Фактически на протяжении последних 15 лет жизни у императора было две семьи. За эти годы Екатерина Долгорукая родила императору четверых детей: Георгия, Ольгу, Бориса (он умер в младенчестве) и Екатерину. Императрица знала о происходящем, но, конечно, ничего не могла поделать.
Императрица Мария Александровна. 1870-е гг.
Писать обо всем этом приходится вовсе не из желания добавить в рассказ мелодраматический оттенок. Просто личная жизнь абсолютного монарха неизбежно влияет на его поступки, принимаемые решения, а в конечном итоге – и на жизнь страны. В данном случае влияние было не очень заметным для посторонних глаз, но от этого не менее важным. С середины 1860-х годов Александр II постепенно утрачивает интерес если не к государственным делам вообще (чувство долга все же было в нем необычайно сильно развито), то по крайней мере к масштабным преобразованиям. Историки обычно объясняли это непоследовательностью и усталостью самодержца, некоторым разочарованием в первых итогах реформ, наконец нарастанием охранительных тенденций в ответ на рост оппозиционного и революционного движения. Все эти объяснения в целом справедливы. Теперь, оценив, насколько большое место в его жизни занимала вторая семья, мы можем добавить к ним еще один важный фактор. Кроме того, становится понятным и некоторое отчуждение между императором и наследником Александром Александровичем, которое с годами только росло и в итоге уже после трагической гибели царя-освободителя привело к тому, что его сын, новый император Александр III, демонстративно и решительно изменил политический курс правительства.

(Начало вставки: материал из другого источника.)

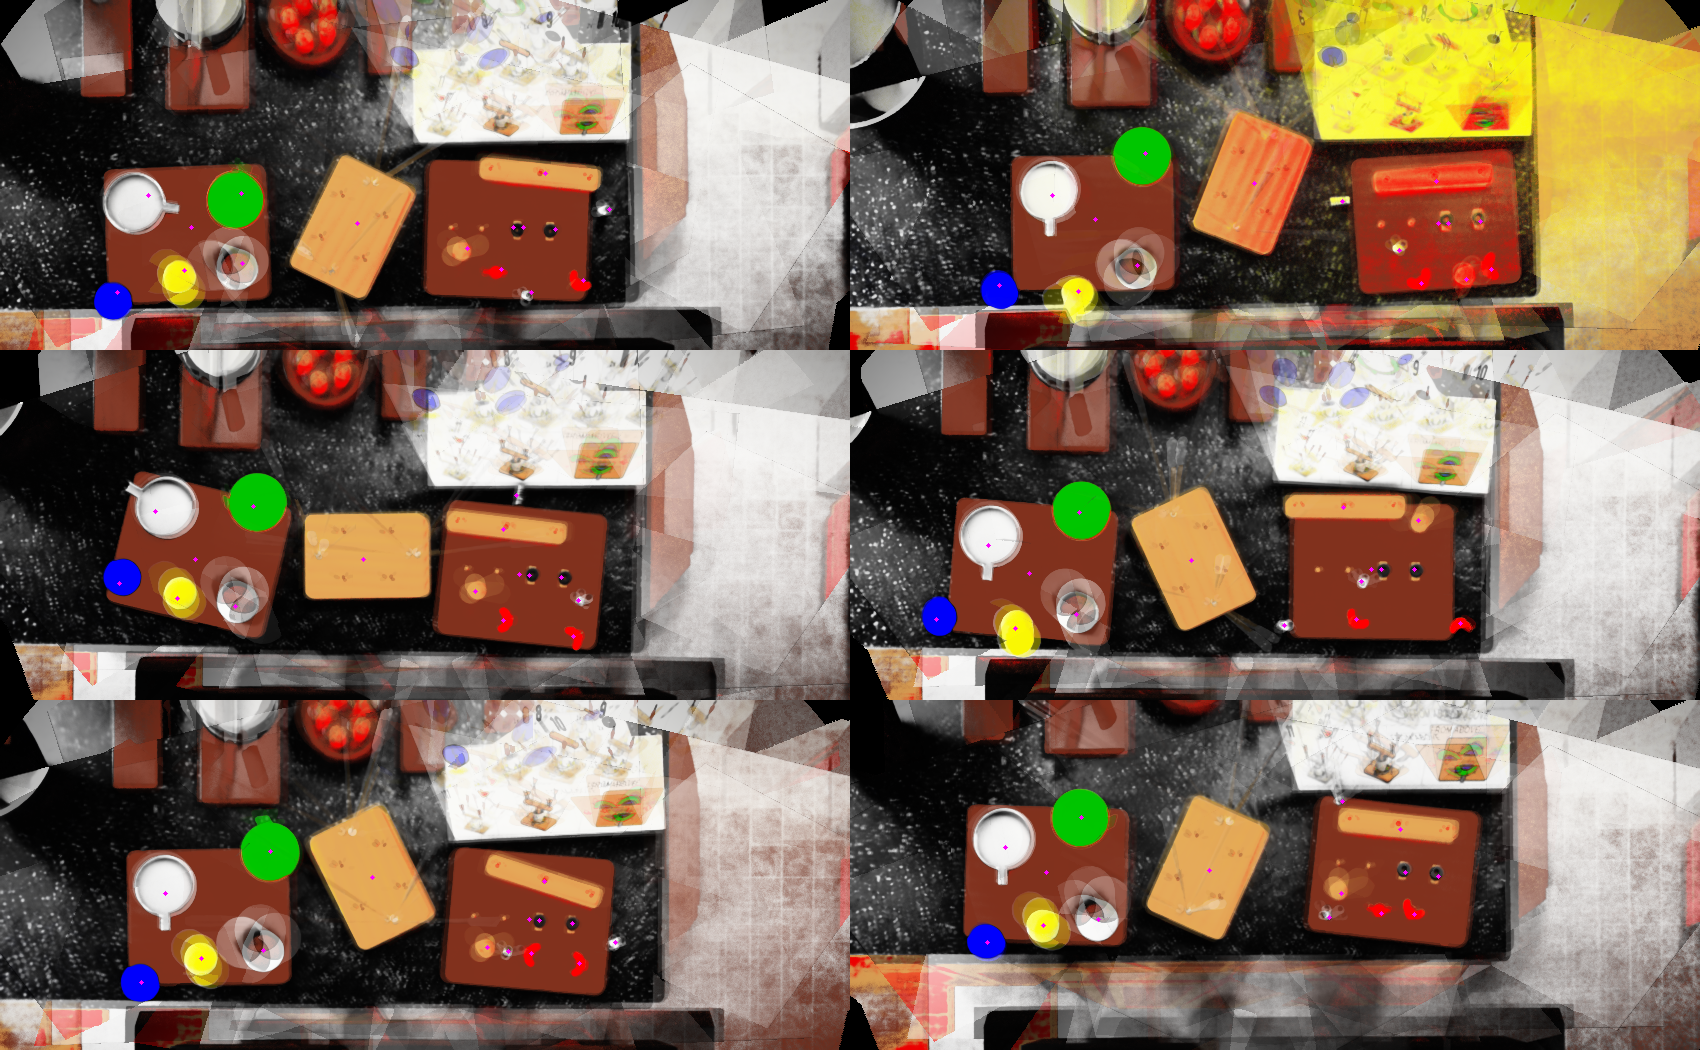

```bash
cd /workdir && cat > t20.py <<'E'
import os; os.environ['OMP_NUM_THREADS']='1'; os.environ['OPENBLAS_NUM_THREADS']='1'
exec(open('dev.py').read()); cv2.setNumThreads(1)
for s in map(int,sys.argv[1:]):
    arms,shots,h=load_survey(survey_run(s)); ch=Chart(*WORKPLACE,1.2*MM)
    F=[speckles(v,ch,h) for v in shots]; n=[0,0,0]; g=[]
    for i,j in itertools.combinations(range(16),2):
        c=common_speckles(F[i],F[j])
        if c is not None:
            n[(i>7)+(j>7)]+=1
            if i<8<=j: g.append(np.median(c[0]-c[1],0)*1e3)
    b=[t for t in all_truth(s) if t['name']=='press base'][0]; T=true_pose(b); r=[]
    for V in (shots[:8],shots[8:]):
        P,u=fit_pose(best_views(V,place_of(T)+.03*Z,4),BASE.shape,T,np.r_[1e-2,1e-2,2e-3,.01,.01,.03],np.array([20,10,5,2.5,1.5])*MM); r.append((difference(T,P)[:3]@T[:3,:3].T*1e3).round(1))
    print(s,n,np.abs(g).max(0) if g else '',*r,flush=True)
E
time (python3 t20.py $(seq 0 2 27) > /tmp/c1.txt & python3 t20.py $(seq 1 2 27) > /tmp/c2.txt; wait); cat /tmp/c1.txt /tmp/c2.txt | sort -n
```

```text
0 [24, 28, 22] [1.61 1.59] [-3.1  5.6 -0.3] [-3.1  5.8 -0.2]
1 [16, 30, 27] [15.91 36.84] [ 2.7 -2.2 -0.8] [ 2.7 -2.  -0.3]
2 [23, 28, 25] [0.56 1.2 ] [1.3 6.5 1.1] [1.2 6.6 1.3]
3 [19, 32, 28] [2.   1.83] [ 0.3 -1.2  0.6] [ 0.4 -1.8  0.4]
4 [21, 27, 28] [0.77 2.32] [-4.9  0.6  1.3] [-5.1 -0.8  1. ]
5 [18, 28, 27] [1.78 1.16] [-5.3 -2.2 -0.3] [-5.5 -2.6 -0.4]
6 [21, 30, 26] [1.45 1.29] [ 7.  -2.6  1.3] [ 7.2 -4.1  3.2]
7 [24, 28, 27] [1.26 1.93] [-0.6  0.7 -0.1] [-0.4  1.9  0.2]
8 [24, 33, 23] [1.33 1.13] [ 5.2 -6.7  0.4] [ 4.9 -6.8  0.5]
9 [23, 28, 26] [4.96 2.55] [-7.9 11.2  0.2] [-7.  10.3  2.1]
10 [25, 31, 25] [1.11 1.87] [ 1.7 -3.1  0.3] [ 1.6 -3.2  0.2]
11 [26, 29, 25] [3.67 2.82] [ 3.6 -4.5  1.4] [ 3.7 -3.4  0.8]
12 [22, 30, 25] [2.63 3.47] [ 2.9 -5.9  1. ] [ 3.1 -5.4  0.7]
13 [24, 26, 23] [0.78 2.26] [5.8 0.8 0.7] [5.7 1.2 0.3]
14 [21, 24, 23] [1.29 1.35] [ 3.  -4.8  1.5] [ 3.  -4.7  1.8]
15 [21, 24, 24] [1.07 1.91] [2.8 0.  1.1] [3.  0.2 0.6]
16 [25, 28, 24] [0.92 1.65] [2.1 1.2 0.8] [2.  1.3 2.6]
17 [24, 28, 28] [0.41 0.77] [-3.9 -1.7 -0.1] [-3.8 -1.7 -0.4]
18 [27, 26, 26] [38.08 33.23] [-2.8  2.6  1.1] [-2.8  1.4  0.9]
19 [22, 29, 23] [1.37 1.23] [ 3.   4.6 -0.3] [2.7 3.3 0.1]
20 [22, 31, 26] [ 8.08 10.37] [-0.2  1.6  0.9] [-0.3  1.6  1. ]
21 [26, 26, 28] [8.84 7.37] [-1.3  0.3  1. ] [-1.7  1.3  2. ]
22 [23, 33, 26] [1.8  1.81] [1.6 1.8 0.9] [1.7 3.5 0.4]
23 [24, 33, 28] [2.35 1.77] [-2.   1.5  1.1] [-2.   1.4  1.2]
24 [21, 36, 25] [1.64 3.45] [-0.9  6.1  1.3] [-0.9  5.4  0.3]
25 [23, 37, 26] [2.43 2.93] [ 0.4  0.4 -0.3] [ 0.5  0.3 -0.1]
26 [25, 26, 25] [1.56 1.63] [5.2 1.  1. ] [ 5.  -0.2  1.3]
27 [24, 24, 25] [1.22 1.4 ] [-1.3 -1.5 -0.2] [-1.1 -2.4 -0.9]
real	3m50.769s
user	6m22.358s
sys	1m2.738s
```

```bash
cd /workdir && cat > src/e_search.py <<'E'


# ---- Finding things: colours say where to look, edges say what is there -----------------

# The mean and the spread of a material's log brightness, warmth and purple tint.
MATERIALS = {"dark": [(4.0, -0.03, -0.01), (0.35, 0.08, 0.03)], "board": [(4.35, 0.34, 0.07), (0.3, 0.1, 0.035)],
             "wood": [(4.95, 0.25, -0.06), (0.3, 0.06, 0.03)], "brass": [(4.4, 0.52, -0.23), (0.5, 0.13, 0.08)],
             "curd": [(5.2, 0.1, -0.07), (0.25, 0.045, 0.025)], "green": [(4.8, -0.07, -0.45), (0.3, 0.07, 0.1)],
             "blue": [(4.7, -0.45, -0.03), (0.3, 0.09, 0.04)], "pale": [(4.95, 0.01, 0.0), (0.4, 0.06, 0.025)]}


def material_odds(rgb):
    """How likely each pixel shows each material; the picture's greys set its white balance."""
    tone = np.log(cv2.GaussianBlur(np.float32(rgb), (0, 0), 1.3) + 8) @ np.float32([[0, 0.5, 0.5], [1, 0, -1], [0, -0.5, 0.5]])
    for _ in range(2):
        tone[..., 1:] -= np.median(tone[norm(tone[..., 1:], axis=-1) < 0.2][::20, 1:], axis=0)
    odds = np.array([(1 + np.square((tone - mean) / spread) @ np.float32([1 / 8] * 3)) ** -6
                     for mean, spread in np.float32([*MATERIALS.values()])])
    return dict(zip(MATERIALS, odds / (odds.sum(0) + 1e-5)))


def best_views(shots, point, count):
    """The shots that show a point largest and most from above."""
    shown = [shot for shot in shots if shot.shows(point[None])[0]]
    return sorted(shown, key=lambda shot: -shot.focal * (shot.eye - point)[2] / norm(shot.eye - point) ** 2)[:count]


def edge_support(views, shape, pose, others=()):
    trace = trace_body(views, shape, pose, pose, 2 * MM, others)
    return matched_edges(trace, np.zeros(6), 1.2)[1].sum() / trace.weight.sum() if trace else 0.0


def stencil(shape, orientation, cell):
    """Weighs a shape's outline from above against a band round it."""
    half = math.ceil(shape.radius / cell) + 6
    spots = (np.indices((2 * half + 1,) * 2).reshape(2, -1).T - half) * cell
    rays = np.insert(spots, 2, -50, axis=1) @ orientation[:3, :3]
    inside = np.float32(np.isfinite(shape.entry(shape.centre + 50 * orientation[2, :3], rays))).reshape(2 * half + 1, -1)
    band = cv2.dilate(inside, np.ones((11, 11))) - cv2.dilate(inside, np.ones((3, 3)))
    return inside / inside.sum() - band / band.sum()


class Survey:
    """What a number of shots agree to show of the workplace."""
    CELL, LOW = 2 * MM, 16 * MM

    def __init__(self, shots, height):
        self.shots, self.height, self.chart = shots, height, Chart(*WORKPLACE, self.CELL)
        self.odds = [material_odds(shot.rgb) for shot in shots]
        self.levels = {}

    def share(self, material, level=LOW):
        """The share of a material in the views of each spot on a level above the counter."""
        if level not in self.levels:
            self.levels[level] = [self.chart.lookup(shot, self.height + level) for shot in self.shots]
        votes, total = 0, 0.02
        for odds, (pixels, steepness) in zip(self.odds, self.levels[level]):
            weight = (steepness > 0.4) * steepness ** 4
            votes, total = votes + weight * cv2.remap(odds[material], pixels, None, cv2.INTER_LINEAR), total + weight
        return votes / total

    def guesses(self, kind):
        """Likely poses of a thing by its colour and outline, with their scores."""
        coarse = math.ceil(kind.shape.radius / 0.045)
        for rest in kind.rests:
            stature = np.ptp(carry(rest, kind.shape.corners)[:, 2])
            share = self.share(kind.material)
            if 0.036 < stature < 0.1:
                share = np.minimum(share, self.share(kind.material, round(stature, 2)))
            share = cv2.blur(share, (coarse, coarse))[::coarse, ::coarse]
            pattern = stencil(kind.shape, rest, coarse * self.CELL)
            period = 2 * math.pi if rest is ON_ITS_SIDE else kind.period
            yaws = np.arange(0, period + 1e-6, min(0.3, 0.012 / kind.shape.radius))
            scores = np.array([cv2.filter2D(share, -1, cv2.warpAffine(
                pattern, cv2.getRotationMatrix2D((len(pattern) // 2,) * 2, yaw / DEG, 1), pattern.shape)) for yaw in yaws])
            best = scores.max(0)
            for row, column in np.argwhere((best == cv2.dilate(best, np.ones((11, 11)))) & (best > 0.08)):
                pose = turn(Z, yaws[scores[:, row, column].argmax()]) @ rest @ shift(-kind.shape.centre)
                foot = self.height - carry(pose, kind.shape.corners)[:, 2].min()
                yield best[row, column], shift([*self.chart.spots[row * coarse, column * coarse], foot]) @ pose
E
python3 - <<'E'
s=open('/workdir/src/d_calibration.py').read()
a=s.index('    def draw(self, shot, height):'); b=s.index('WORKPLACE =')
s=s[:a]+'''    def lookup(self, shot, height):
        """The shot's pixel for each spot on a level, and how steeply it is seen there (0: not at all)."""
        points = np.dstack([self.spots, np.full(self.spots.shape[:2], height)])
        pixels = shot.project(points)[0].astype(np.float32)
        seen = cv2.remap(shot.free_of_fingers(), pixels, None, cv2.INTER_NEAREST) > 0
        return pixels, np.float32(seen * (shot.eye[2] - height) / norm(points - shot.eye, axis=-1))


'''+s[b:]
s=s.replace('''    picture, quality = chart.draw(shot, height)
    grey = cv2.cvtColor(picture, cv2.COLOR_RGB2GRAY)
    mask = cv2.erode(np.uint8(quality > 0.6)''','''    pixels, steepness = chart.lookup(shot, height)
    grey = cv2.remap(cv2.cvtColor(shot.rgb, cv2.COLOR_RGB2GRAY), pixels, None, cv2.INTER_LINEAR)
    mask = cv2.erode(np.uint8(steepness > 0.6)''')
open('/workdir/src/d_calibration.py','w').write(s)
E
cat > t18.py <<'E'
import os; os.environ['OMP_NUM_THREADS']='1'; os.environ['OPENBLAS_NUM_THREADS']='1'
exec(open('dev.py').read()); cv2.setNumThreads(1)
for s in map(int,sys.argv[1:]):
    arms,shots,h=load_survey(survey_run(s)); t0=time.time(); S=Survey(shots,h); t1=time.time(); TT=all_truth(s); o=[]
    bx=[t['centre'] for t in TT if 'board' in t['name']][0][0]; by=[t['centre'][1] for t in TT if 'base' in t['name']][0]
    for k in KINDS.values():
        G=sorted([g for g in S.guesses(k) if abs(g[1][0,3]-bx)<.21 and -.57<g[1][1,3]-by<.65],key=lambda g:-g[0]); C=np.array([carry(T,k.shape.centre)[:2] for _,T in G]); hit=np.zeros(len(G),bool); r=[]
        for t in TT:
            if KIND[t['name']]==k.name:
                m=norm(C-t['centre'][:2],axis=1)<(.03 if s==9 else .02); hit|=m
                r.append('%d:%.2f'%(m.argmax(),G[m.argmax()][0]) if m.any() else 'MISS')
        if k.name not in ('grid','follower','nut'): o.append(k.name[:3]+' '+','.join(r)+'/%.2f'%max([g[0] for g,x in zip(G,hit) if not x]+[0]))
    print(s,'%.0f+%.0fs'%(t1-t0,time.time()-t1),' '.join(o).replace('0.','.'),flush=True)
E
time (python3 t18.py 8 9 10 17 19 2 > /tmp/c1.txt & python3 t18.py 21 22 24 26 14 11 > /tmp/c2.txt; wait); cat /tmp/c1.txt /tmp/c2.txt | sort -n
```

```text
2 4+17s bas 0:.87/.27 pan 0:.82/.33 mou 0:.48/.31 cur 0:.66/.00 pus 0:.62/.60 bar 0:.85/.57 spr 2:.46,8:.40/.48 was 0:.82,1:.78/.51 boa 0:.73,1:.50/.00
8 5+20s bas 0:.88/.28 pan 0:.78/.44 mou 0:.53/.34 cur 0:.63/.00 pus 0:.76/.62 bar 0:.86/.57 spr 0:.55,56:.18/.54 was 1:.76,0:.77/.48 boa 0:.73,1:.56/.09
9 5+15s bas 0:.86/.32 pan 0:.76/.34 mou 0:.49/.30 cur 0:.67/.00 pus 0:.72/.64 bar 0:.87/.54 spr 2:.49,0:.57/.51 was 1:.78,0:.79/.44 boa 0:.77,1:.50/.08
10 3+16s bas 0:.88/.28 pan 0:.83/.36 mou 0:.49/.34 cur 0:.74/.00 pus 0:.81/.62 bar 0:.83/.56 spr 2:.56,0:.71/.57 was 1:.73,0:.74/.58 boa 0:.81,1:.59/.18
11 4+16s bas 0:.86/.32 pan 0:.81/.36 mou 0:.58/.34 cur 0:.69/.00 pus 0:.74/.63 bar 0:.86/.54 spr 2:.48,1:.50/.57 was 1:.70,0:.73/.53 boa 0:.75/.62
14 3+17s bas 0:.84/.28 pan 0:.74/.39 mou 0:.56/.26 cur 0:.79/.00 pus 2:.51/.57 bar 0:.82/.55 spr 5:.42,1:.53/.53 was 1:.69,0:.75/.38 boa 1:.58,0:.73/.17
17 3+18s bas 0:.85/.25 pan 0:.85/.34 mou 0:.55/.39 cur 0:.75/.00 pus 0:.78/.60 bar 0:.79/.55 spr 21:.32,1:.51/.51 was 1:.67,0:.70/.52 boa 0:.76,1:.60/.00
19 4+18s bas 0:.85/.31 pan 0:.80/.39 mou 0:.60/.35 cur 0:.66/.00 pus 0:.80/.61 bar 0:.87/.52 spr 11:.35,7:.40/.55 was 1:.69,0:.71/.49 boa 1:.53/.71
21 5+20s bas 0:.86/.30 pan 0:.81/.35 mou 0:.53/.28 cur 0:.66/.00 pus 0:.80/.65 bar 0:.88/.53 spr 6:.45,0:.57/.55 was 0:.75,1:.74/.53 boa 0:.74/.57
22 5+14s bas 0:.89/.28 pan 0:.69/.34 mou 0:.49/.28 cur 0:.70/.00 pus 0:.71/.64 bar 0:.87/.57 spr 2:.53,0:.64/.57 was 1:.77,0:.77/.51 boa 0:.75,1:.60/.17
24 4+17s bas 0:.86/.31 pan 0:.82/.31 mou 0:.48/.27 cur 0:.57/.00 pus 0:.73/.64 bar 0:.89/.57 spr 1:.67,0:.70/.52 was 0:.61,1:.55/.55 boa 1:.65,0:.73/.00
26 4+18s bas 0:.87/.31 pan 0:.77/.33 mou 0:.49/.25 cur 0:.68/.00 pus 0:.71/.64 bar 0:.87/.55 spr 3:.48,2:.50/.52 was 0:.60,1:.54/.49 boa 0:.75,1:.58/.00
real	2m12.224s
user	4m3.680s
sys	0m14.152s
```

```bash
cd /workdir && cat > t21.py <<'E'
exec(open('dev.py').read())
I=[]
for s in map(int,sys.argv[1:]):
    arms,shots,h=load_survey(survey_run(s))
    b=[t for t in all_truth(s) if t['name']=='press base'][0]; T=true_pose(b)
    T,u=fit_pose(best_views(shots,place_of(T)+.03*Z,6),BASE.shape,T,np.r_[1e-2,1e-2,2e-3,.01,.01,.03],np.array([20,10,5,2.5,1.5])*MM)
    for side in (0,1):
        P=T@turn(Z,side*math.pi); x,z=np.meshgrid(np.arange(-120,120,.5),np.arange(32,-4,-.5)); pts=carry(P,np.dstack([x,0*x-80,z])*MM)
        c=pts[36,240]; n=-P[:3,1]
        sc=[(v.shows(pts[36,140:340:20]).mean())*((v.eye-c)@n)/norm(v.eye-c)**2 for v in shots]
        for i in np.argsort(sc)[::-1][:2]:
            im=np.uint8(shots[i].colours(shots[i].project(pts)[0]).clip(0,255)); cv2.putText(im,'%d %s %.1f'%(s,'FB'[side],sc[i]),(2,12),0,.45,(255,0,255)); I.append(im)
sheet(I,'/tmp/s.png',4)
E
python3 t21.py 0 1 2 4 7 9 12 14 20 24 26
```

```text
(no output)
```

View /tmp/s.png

Фактически серьезно встряхнуть Александра II с середины 1860-х годов могли только очень значительные или неожиданные события. Первым в их числе и стало покушение 4 апреля. В этот день император, как всегда, прогуливался по Летнему саду. У выхода он задержался. Вот как сам он через пару дней описывал произошедшее. «Я садился в коляску и, обернувшись к толпе, надевал шинель, как вдруг слышу выстрел. Я никак не мог себе вообразить, что в меня стреляют. Повернувшись, я увидел, что какой-то человек падает, и подумал, что он себя застрелил. Я подошел, тут мне говорят, что было. Я обратился к нему и говорю: “Кто ты такой?” Первое его слово: “Я русский”, и потом, обратившись ко всем окружающим и показав на меня, он сказал: “Я в него стрелял, потому что он вас всех обманул”. – Я их обманул», – с горечью завершил император рассказ.
Княжна Екатерина Долгорукова. 1870-е гг.
Покушавшийся оказался бывшим студентом Дмитрием Каракозовым, членом крохотного революционного кружка. И сам государь, и русское общество, еще не привыкшее к террористическим актам, было в шоке. И хотя никаких признаков заговора не было обнаружено, внутренняя политика правительства после покушения резко изменилась, так что в глазах многих наблюдателей именно 4 апреля стало переломным днем царствования. Целый ряд министров, имевших репутацию реформаторов, был отправлен в отставку, в столице под председательством грозного графа М. Н. Муравьева (имевшего яркое прозвище Вешатель) была учреждена Верховная следственная комиссия, консервативная пресса метала громы и молнии, а верноподданная оппозиция трепетала.
Однако все эти шаги были скорее символическими. Возможности пересматривать недавно принятые реформы не было, не хотел этого и сам император. В итоге покушение было сочтено не симптомом глубокой общественной болезни, а досадной случайностью. Однако, как показали последующие события, такой вывод был ошибочным.